Comparing the proportion of the proteome's proteins that were annotated with SCOP domains to other protoeomes from the local phylogenetic clade gives a good idea about the quality of the proteome, since SCOP domains are highly conserved units in the context of evolution. Nanoarchaeum equitans has 64% proteins annotated, which lies within the standard range amongst the local phylogenetic clade - it has been awarded over 4 stars for this metric.
The number of Superfamilies gives an indication of the diversity of the proteome. Nanoarchaeum equitans has only been assigned with 228 Superfamilies, which is much lower than the mean number in the clade. PQI assigned it a score of below 2 stars for this metric implying that this proteome is a far outlier in the distribution.
The mean sequence length metric checks if the lengths of the protein sequences in the proteome are comparable with the mean lengths of proteins in proteomes of related species. Nanoarchaeum equitans was awarded almost 5 stars because its mean protein length is very similar to the mean lengths in the other species from its clade.
This metric allows gaining insight into the completeness and accuracy of the protein sequences in the proteome.
In Nanoarchaeum equitans the mean hit length is 241, which is much lower than in other proteomes of the clade. This suggests the sequences of Nanoarchaeum equitans may be fragmentary.

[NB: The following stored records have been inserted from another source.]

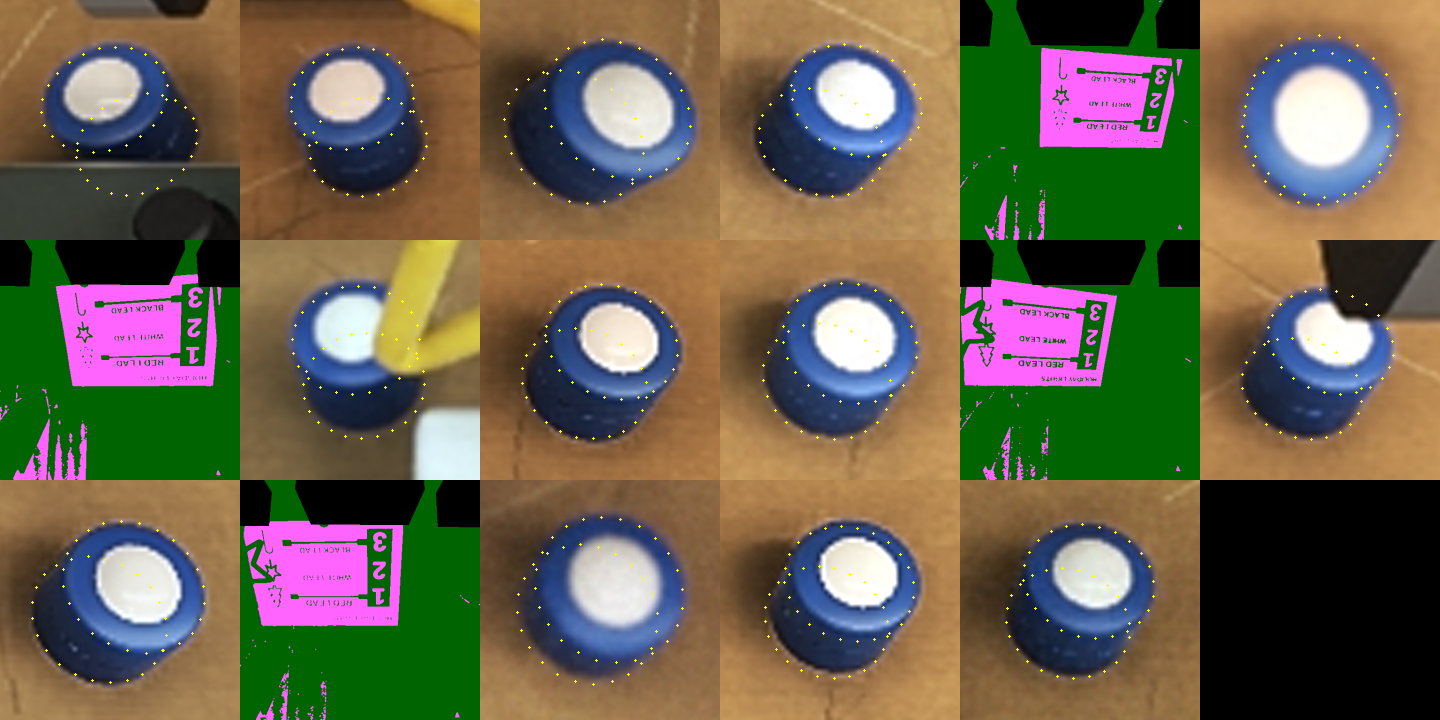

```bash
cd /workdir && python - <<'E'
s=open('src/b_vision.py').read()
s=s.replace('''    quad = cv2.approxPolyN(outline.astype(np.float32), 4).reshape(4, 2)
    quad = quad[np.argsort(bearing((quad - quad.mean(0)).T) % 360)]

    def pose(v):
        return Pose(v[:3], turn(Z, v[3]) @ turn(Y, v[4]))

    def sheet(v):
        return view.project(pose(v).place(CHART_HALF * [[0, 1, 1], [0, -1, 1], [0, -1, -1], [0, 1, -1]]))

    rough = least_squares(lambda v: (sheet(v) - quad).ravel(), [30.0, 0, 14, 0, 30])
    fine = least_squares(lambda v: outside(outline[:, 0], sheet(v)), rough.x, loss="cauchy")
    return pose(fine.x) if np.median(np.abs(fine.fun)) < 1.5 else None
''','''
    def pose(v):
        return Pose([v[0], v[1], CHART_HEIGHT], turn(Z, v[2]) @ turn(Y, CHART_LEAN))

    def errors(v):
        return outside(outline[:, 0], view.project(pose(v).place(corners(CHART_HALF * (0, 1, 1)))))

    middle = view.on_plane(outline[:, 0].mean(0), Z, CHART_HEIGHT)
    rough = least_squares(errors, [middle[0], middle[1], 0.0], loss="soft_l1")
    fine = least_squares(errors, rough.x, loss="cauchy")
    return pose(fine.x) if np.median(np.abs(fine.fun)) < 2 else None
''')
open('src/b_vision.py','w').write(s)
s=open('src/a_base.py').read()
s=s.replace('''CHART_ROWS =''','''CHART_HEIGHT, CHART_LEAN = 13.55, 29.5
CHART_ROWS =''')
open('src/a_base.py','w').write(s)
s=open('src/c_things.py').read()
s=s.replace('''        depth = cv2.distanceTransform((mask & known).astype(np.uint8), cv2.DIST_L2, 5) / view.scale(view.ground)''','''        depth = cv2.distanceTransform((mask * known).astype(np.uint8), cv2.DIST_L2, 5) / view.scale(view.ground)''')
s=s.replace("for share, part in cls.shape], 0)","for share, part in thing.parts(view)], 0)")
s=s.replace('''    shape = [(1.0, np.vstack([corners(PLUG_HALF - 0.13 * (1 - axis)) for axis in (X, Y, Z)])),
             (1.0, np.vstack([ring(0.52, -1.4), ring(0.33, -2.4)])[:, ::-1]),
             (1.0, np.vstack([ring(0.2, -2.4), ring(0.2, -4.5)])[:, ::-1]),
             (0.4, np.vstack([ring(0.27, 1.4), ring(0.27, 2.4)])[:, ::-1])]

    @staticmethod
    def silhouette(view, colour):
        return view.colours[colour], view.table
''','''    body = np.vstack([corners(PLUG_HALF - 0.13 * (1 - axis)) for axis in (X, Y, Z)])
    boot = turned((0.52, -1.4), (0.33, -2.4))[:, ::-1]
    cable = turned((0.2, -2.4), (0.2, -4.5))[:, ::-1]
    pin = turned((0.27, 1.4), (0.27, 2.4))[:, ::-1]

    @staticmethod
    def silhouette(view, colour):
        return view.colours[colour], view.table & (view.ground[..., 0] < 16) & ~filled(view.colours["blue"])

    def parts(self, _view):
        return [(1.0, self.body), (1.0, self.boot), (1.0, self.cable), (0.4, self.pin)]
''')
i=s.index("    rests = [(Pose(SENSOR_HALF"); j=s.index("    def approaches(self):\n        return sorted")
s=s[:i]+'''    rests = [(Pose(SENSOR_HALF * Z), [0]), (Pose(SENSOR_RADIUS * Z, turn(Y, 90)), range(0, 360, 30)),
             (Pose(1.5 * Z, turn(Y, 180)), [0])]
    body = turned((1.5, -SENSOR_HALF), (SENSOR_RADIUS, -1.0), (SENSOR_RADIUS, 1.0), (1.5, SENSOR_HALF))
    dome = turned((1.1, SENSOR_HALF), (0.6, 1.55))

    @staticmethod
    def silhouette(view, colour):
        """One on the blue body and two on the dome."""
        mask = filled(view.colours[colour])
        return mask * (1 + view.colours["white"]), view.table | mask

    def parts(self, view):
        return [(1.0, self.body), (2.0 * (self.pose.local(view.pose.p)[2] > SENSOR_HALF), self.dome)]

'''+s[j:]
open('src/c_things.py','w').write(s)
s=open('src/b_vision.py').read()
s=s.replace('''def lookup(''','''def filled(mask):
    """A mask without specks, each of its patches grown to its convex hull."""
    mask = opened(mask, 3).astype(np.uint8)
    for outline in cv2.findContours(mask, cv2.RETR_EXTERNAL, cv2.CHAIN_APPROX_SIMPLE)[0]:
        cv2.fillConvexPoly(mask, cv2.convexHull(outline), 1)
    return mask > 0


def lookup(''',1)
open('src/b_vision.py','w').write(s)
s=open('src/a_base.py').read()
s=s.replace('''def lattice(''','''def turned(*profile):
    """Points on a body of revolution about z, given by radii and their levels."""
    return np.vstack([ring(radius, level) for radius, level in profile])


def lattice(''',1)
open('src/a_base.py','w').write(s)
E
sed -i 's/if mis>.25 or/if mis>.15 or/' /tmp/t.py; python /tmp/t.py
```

The number of families gives an indication of the diversity of the proteome at the SCOP family level. Nanoarchaeum equitans has only been assigned with 82 Families, which is much lower than the mean number in the clade. PQI assigned it a score of below 2 stars for this metric implying that this proteome is a far outlier in the distribution.
The number of Domain Architectures is a measure of the uniqueness of the sequences that make up a proteome. Nanoarchaeum equitans has only been assigned with 258 Domain Architectures, which is much lower than the mean number in the clade. PQI assigned it a score of below 2 stars for this metric implying that this proteome is a far outlier in the distribution.
In conclusion, some PQI metrics point to incompleteness of the proteome of Nanoarchaeum equitans, while others give expected measurements. Note that although it is likely that the low PQI scores indicate real problems with this proteome, it may also be true that this organism, being parasitic, is a very unique member of the Tree of Life.